箱の中の女 処女いけにえの半兵衛のレビュー・感想・評価

箱の中の女 処女いけにえ(1985年製作の映画)
2.0
当時流行していた暴行ものポルノに負けじと日活が新たに打ち出した「ロマンX」シリーズの一本、でもロマンポルノにそんな生々しい暴力をお客は求めていなかったしそういう性癖の人間はその手のビデオを見るので結局は主流として成立せずに終わってしまう。本作もビデオによる映像やゲリラ撮影(マジックミラーまがいの場面も)、痛々しいエロシーンの数々がエクストリームな刺激となってもたらされるものの、それをロマンポルノ特有の様式やドラマと上手く噛み合わず単なる痛々しい映画に。序盤での『アンダルシアの犬』のような目にナイフという場面の、ブニュエルのような刺激とならず嫌悪感しかもたらされない映像がそれを象徴している。酒を飲んだ状態で鑑賞してもそんな印象なのだから素面だったらもっと気分が悪くなっているのだろう。
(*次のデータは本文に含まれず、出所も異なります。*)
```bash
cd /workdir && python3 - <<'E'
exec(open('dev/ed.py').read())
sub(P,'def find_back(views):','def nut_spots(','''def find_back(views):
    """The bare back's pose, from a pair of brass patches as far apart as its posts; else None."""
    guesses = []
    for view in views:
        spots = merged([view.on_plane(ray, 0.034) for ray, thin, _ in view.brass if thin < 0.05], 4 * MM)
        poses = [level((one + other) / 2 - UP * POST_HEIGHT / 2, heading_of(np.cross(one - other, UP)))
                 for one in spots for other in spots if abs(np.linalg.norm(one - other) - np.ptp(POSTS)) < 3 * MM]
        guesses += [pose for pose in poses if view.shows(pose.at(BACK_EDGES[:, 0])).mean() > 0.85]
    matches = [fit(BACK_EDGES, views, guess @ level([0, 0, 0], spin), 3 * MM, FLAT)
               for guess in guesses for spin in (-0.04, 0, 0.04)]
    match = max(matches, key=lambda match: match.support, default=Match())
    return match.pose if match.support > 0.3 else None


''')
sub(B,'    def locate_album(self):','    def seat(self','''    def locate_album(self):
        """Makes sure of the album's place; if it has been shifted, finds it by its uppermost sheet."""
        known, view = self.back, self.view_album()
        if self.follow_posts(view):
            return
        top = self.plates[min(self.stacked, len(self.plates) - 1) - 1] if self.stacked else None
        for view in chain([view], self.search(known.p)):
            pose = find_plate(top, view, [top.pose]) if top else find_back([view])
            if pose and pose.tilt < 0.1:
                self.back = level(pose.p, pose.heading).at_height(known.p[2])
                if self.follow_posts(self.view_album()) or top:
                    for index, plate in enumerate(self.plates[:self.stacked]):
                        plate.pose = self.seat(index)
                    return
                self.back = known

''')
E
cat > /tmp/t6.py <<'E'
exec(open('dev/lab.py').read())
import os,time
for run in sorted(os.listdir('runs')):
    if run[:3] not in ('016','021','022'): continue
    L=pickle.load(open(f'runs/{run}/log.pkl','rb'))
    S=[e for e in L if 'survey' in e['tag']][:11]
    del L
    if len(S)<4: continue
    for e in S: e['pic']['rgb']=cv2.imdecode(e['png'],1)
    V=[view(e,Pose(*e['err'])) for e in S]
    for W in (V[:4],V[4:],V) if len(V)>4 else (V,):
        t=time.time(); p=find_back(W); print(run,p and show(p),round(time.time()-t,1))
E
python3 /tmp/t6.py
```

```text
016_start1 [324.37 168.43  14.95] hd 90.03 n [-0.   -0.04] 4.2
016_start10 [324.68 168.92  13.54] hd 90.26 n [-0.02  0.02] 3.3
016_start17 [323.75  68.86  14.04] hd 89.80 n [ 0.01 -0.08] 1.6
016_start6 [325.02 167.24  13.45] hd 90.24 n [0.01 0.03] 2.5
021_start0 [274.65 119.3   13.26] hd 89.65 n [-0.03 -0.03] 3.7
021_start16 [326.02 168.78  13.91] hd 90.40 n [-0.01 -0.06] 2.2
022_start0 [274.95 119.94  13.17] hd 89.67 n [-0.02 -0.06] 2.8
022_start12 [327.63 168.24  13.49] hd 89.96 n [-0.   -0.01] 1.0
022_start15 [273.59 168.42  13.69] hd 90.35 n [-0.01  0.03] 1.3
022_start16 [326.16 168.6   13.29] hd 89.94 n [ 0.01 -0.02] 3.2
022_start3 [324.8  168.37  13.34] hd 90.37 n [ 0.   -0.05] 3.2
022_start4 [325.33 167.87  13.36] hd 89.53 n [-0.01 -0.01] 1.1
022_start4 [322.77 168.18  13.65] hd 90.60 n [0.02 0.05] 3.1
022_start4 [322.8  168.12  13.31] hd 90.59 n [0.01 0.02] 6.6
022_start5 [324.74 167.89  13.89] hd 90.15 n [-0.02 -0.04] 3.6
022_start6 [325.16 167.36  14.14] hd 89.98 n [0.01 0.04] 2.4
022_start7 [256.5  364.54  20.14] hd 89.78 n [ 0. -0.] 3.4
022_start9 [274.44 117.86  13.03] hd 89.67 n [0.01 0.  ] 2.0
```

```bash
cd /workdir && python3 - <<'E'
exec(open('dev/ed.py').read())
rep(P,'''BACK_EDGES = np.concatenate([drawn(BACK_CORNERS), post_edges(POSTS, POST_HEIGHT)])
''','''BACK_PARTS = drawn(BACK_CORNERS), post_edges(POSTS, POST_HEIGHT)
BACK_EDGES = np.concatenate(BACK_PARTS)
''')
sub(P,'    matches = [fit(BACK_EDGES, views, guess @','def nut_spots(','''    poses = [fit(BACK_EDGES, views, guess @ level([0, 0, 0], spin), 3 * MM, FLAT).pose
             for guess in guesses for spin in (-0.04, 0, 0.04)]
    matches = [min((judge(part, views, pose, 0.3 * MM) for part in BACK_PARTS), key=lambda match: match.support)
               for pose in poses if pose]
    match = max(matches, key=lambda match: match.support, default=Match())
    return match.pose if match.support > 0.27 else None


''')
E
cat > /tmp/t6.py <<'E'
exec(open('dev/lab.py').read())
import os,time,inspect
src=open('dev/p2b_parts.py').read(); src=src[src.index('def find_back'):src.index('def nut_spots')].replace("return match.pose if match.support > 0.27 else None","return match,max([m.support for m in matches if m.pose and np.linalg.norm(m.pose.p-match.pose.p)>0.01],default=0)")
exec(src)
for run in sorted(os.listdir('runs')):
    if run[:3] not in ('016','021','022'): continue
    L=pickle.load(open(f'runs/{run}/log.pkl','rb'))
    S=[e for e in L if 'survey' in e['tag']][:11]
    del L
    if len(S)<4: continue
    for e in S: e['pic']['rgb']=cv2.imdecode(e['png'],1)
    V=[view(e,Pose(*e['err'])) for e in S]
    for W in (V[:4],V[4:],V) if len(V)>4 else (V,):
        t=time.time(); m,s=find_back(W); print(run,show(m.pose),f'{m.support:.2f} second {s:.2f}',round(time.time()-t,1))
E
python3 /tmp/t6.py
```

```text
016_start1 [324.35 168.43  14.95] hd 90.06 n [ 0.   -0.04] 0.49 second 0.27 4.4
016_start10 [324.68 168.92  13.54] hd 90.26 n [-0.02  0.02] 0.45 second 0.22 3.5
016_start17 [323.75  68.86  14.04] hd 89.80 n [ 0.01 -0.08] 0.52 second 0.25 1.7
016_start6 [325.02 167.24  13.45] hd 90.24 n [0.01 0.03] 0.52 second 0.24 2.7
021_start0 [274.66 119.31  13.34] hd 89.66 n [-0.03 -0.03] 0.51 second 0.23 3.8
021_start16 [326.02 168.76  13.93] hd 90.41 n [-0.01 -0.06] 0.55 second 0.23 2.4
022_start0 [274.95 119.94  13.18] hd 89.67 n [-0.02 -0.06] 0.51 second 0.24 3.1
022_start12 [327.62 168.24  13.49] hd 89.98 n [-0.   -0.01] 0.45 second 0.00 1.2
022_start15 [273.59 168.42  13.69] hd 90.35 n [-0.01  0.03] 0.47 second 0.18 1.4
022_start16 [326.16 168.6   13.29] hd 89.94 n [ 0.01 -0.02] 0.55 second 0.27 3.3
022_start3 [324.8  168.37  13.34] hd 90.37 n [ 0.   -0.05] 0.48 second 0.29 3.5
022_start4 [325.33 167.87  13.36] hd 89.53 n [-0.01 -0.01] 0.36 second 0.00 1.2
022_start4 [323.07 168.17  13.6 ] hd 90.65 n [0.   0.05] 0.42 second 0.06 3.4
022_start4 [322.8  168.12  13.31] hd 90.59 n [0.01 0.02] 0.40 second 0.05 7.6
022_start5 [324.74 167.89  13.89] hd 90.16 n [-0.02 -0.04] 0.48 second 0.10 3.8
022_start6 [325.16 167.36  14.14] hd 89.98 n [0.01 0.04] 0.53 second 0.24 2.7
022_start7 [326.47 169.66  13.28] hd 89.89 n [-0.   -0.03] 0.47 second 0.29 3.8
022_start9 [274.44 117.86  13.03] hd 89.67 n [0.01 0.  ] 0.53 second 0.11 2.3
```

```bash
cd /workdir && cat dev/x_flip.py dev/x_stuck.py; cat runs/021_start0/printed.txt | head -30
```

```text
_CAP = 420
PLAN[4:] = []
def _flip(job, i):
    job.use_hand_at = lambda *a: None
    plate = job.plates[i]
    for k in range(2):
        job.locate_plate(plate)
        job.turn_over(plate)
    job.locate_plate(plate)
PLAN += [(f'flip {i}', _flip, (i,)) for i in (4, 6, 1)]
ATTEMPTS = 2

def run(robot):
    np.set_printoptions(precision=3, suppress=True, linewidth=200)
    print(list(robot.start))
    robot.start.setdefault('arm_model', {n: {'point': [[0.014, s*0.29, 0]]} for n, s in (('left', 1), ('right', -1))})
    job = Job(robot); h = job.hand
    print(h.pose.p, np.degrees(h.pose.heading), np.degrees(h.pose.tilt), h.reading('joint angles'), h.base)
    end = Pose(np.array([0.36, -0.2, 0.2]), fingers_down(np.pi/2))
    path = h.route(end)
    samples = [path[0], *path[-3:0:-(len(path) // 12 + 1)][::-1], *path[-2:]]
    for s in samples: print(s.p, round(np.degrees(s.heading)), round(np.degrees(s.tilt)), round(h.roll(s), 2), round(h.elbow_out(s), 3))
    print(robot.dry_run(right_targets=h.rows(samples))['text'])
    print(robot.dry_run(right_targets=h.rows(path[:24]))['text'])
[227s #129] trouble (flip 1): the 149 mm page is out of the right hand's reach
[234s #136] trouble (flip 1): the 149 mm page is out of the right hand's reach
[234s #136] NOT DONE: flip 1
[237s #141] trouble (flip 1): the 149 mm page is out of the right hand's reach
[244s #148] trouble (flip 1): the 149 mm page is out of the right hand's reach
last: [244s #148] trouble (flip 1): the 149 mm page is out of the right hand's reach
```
脚本を担当するのが若松プロ出身のガイラ=小水一男だけに、監禁して調教した女性を敢えて解放することで世間のモラルを崩壊させようとする変態カップルの姿はさながら若松孝二監督の『胎児が密猟するとき』の山谷初男を彷彿とさせる。ただカップルを演じる俳優の演技が平凡なため、山谷初男や石井輝男作品の小池朝雄のような「名優による吹っ切れた変人演技を心行くまで楽しむ」という異常な映画ならではの快楽が皆無なのでテンションが落ちてしまいドラマが上手く起動していないのも残念。ロマンポルノの職人監督・小沼勝の仕事振りも堅実に変態映画を作ってはいるが、それを斬新な映像に仕立てるまでには至っておらず。所々に登場する夕陽や雨のショットは小沼美学を感じるけれど。

それでも監禁され異様な調教を施されるヒロインを演じる木築沙絵子の、下水道で汚水まみれになったりハードコアなエロシーンをこなしたりと体当たりな演技の数々には目を見張るものがありこれだけでも見てはいけないものを見る映画としての刺激がありそこそこの満足感が。でもそんな彼女の姿はヒットする作品にもがく撮影現場の姿が重なって痛々しさが先行してしまうのも事実。

変態カップルの思惑が崩壊するラストは少し痛快。